Published 06/08/2020, 07:37
Updated 06/08/2020, 07:45
© Reuters. FILE PHOTO: The spread of the coronavirus disease (COVID-19) in London

LONDON (Reuters) - Britain's banks hold enough capital to keep on lending and absorb the losses that are likely to arise due to the COVID-19 pandemic, the Bank of England said on Thursday.

Companies could suffer a cash flow deficit of up to 200 billion pounds, and lenders could suffer credit losses of less than 80 billion pounds, the BoE's Financial Policy Committee said in its Financial Stability Report.

"It remains the FPC’s judgement that banks have the capacity, and it is in the collective interest of the banking system, to continue to support businesses and households through this period," the report said.

"That said, the banking system cannot be resilient to all possible outcomes ― there are inevitably very severe economic outcomes that would challenge banks’ ability to lend."

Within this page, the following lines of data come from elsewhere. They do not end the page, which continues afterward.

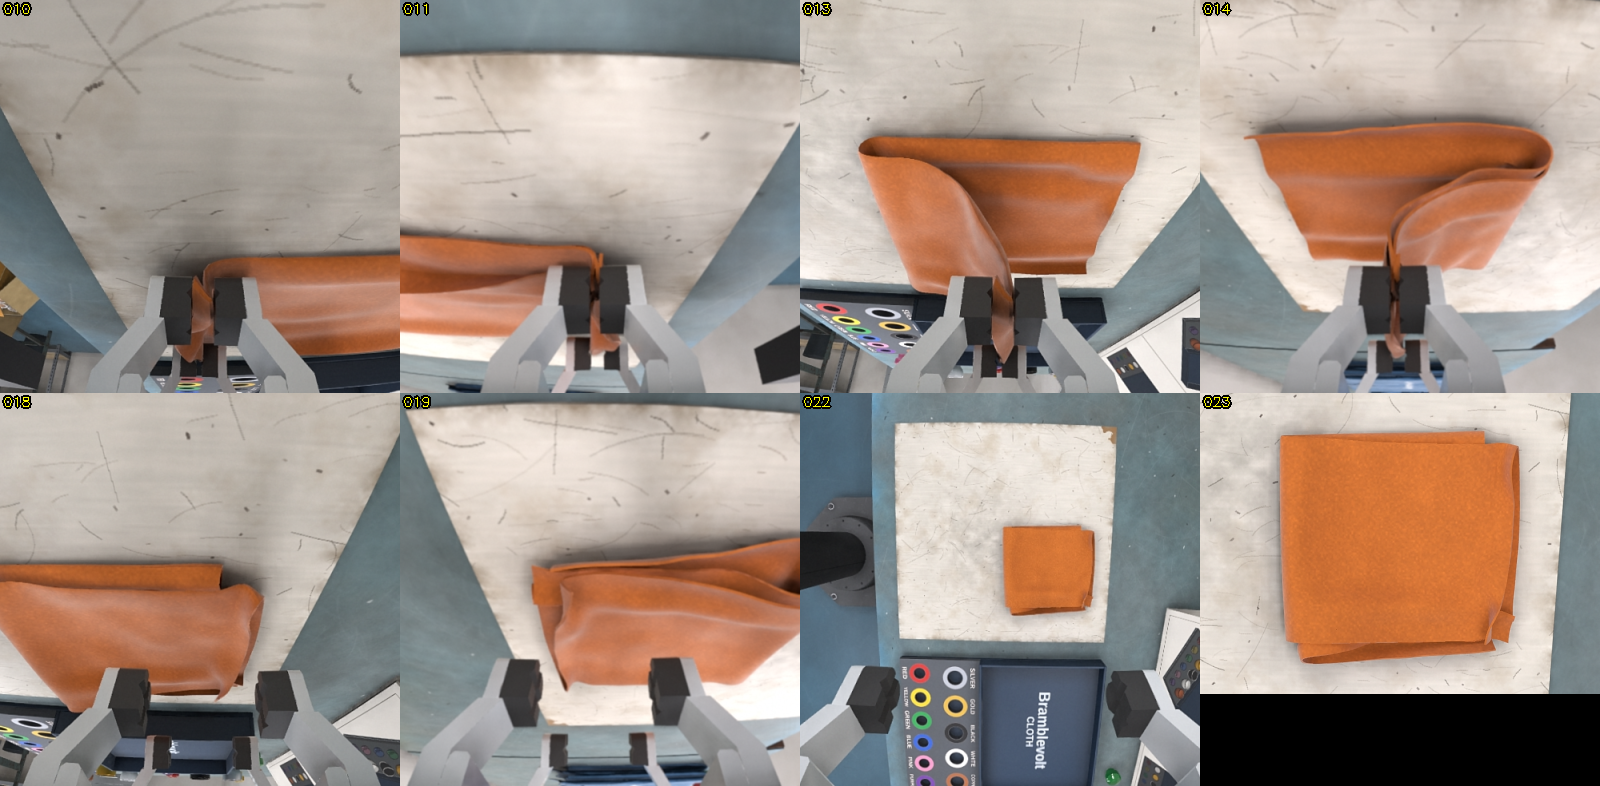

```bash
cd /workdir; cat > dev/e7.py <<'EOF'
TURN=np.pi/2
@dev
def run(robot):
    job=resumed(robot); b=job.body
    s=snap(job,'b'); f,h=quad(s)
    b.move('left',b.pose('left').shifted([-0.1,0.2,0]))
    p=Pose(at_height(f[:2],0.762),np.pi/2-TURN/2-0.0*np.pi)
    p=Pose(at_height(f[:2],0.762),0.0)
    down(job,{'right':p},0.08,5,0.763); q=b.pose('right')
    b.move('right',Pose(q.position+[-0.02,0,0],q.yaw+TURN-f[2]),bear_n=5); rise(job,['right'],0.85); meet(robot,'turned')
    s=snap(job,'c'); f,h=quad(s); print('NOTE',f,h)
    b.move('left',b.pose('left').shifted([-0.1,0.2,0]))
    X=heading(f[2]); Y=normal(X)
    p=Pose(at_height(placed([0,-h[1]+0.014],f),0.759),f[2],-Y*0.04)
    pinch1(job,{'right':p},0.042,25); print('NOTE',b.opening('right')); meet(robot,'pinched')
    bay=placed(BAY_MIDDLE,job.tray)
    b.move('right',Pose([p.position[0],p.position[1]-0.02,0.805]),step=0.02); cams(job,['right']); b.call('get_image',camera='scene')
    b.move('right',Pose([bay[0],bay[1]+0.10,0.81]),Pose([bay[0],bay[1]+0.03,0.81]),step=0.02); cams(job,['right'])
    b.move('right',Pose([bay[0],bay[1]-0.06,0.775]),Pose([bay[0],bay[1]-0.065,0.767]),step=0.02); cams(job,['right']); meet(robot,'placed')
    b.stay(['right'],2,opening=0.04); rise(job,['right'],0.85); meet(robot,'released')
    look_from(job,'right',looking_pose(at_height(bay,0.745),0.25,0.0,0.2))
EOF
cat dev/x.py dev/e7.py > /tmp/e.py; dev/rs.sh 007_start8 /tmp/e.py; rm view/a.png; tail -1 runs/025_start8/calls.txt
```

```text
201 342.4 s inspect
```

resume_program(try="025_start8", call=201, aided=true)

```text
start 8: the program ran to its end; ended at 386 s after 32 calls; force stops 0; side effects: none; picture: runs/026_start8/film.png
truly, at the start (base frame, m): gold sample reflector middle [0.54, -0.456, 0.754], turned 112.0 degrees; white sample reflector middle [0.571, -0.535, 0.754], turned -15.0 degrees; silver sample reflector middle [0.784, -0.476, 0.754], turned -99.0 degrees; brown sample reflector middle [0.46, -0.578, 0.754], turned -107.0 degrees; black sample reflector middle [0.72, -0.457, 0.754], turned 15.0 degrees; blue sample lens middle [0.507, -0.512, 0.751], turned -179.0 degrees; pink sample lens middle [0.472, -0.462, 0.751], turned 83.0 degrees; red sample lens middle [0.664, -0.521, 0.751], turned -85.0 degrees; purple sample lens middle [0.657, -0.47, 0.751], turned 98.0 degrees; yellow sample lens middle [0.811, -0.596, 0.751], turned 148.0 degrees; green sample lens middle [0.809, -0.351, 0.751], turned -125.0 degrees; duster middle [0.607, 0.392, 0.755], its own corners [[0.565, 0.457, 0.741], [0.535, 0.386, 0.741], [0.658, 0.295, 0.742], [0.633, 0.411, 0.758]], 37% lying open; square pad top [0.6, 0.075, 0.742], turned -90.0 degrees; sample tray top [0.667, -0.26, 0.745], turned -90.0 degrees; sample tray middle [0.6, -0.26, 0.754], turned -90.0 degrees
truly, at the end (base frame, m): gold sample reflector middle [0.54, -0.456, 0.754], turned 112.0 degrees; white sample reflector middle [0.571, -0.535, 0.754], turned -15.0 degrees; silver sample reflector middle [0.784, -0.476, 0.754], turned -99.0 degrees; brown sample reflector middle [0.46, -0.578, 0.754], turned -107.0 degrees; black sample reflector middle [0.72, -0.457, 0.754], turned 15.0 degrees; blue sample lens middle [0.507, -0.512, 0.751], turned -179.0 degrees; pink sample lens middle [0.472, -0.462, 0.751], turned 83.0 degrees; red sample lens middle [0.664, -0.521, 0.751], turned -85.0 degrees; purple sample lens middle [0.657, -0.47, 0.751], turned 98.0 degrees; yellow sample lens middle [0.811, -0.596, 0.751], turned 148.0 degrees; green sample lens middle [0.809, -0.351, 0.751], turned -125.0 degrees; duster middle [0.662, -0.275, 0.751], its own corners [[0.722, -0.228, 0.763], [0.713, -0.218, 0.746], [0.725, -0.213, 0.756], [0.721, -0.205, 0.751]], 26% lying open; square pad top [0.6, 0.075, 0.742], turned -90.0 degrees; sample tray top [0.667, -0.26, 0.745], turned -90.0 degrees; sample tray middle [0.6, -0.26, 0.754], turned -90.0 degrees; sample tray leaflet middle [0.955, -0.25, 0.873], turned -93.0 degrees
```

But there would be costs to banks and for the wider economy from taking "defensive actions" such as scaling back on lending to boost their resilience, the report said.

To deplete capital ratios by more than 5 percentage points, banks would need to incur credit impairments of around 120 billion pounds.

"This would require events to have an economic impact worse than that seen from March onwards," the report said.

Britain left the European Union in January and transition arrangements end in December, with no new UK-EU trade deal in place so far.

"Most risks to UK financial stability that could arise from disruption to cross-border financial services have been mitigated, even if the current transition period ends without the UK and EU agreeing specific arrangements for financial services," the report said.